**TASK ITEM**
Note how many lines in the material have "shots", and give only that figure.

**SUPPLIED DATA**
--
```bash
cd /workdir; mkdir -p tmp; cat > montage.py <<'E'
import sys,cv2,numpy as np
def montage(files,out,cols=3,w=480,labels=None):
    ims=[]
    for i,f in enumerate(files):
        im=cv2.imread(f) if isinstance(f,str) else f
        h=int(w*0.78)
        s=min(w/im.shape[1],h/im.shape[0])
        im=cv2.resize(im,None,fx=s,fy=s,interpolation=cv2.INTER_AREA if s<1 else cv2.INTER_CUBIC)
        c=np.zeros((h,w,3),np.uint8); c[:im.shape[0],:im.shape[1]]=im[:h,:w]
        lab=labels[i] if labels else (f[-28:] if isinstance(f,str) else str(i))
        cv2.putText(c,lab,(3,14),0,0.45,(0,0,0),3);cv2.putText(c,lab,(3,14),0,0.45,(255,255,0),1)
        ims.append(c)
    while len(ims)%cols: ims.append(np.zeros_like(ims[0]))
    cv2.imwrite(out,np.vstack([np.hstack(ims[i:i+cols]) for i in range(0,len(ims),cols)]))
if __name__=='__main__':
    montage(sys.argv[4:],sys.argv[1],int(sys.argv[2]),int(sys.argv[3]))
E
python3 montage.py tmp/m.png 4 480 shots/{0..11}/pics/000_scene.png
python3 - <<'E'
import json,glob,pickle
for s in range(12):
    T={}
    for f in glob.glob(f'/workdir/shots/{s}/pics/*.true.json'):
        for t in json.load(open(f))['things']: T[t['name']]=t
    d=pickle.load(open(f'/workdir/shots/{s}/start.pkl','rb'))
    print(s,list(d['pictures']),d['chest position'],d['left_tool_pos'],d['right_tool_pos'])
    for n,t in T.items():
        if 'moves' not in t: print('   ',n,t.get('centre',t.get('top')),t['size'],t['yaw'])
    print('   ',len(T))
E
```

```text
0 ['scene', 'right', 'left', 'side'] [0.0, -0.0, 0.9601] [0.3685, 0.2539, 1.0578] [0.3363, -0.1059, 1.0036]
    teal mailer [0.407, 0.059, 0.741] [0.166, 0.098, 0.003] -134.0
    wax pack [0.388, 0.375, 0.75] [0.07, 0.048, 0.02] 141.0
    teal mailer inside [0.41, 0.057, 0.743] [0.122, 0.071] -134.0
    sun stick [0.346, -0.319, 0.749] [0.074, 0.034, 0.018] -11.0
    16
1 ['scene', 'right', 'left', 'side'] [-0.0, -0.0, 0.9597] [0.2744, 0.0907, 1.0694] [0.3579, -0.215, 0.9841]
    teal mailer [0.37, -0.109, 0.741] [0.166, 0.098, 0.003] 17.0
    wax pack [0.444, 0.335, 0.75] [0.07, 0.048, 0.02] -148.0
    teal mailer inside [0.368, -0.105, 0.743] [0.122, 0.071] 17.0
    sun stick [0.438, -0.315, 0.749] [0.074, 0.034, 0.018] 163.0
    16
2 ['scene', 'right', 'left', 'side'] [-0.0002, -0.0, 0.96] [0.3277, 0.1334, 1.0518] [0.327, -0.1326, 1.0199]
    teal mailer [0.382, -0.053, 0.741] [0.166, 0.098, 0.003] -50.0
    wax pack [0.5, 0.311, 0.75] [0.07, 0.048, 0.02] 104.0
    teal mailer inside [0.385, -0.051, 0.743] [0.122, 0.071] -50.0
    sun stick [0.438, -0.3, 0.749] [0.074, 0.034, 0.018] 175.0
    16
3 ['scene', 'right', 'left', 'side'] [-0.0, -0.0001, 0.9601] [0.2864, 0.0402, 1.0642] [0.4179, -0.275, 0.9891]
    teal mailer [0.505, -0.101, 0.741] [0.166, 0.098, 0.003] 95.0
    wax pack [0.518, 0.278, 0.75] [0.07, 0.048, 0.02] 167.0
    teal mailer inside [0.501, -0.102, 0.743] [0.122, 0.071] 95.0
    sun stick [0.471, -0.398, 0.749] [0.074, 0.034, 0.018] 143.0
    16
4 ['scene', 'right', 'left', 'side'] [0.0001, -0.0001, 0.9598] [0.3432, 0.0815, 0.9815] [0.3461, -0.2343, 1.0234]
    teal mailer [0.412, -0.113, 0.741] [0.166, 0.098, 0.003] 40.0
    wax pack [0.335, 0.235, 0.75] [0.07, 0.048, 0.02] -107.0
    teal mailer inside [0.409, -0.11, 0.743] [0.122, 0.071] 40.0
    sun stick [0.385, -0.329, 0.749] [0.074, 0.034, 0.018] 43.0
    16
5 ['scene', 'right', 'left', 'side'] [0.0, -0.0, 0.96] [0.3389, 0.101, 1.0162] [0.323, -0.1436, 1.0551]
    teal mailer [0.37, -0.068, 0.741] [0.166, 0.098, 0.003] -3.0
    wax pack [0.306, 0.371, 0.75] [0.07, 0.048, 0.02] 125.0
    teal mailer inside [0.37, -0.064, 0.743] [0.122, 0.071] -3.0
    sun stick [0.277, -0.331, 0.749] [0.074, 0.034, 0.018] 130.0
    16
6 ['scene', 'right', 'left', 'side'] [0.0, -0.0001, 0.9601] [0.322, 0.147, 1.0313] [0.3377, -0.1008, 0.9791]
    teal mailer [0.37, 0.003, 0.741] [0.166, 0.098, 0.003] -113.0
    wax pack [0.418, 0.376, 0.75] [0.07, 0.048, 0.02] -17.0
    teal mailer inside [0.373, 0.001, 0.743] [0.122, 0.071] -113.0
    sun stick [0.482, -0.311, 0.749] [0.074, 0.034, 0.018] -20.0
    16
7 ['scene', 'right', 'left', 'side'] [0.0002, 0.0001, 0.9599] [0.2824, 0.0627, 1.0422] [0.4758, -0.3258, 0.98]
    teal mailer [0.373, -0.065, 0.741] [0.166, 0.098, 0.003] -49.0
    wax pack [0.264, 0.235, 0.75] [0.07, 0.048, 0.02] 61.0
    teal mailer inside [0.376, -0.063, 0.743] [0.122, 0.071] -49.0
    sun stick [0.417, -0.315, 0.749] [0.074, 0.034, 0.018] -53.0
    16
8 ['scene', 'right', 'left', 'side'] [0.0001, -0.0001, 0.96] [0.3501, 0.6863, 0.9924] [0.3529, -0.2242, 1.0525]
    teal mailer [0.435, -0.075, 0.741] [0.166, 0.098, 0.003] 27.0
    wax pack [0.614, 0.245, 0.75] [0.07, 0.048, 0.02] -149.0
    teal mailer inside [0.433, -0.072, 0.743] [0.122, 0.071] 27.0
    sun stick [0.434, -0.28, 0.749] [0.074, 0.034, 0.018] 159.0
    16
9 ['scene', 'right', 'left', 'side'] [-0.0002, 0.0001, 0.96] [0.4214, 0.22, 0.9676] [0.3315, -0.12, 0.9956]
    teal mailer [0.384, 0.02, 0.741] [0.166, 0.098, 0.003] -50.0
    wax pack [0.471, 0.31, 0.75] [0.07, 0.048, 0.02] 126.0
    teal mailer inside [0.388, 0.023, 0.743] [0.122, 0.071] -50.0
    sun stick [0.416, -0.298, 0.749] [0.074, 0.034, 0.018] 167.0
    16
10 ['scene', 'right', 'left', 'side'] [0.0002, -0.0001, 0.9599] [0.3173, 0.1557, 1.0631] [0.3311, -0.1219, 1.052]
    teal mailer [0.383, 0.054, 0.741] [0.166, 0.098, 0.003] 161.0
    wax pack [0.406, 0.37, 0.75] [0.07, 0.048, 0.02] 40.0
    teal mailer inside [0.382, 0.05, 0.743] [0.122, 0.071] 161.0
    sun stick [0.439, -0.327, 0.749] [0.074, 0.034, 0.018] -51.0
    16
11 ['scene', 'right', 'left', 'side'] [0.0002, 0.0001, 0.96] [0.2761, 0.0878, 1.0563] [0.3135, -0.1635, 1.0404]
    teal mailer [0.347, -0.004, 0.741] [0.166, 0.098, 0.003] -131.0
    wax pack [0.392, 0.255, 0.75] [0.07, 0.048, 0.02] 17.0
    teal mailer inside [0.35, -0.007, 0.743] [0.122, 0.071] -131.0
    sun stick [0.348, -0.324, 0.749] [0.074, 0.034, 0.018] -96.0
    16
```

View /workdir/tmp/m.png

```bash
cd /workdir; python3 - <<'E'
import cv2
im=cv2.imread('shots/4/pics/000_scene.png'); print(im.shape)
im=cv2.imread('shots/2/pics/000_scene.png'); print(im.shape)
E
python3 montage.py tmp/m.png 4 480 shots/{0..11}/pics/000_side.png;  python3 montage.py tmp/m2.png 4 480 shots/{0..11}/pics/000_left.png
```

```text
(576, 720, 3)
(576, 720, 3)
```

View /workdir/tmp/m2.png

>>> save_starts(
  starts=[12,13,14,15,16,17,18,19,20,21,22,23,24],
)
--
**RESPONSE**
6